The multi-objective problem cannot be solved directly. There are many algorithms for solving multi-objective optimization problems [22], but the efficiency and accuracy of the solution are different. The entropy weight method judges the degree of dispersion by calculating the entropy value of each index, and then determines its weight in the comprehensive evaluation so as to objectively and accurately evaluate the weight of each index of the multi-objective optimization problem, so as to convert it into a single-objective problem, which is more accurate and efficient.

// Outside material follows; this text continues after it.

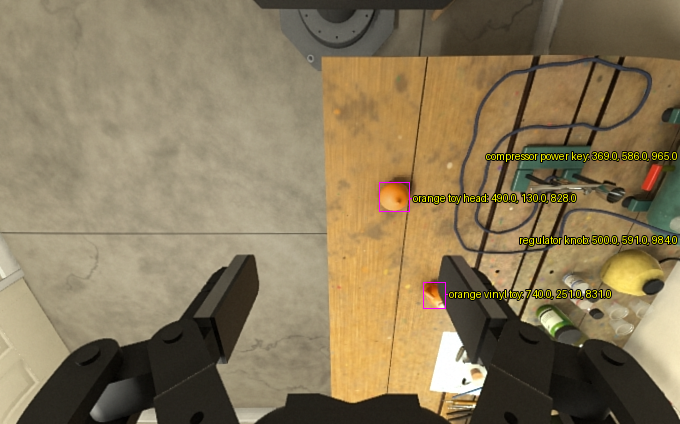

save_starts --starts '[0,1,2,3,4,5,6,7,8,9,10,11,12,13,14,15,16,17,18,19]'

Voltage sensitivity weight:

$$\left\{\begin{array}{l}{J}_{\mathrm{u}}=-{\displaystyle \frac{1}{\ln K}}{\displaystyle \sum _{i=1}^{Nsit}\frac{\Delta {\widehat{U}}^i}{{\displaystyle \sum _{i=1}^{Nsit}\Delta {\widehat{U}}^i}}\cdot \ln \frac{\Delta {\widehat{U}}^i}{{\displaystyle \sum _{i=1}^{Nsit}\Delta {\widehat{U}}^i}}}\\ \\ {\alpha }_{\mathrm{u}}={\displaystyle \frac{1-J_{\mathrm{u}}}{K-{\displaystyle \sum _{d=1}^D{J}_d}}}\end{array}\right.$$

(7)

Loss sensitivity weight:

$$\left\{\begin{array}{l}{J}_{\mathrm{loss}}=-{\displaystyle \frac{1}{\ln K}}{\displaystyle \sum _{i=1}^{Nsit}\frac{\Delta {\widehat{P}}_{\mathrm{loss}}^i}{{\displaystyle \sum _{i=1}^{Nsit}\Delta {\widehat{P}}_{\mathrm{loss}}^i}}\cdot \ln \frac{\Delta {\widehat{P}}_{\mathrm{loss}}^i}{{\displaystyle \sum _{i=1}^{Nsit}\Delta {\widehat{P}}_{\mathrm{loss}}^i}}}\\ \\ {\alpha }_{\mathrm{loss}}={\displaystyle \frac{1-J_{\mathrm{loss}}}{K-{\displaystyle \sum _{d=1}^D{J}_d}}}\end{array}\right.$$

(8)

where $J_{\mathrm{u}}$ is the information entropy of voltage sensitivity index K is the number of evaluation objects $J_d$ is the information entropy of the dth evaluation index D is the number of evaluation indicators.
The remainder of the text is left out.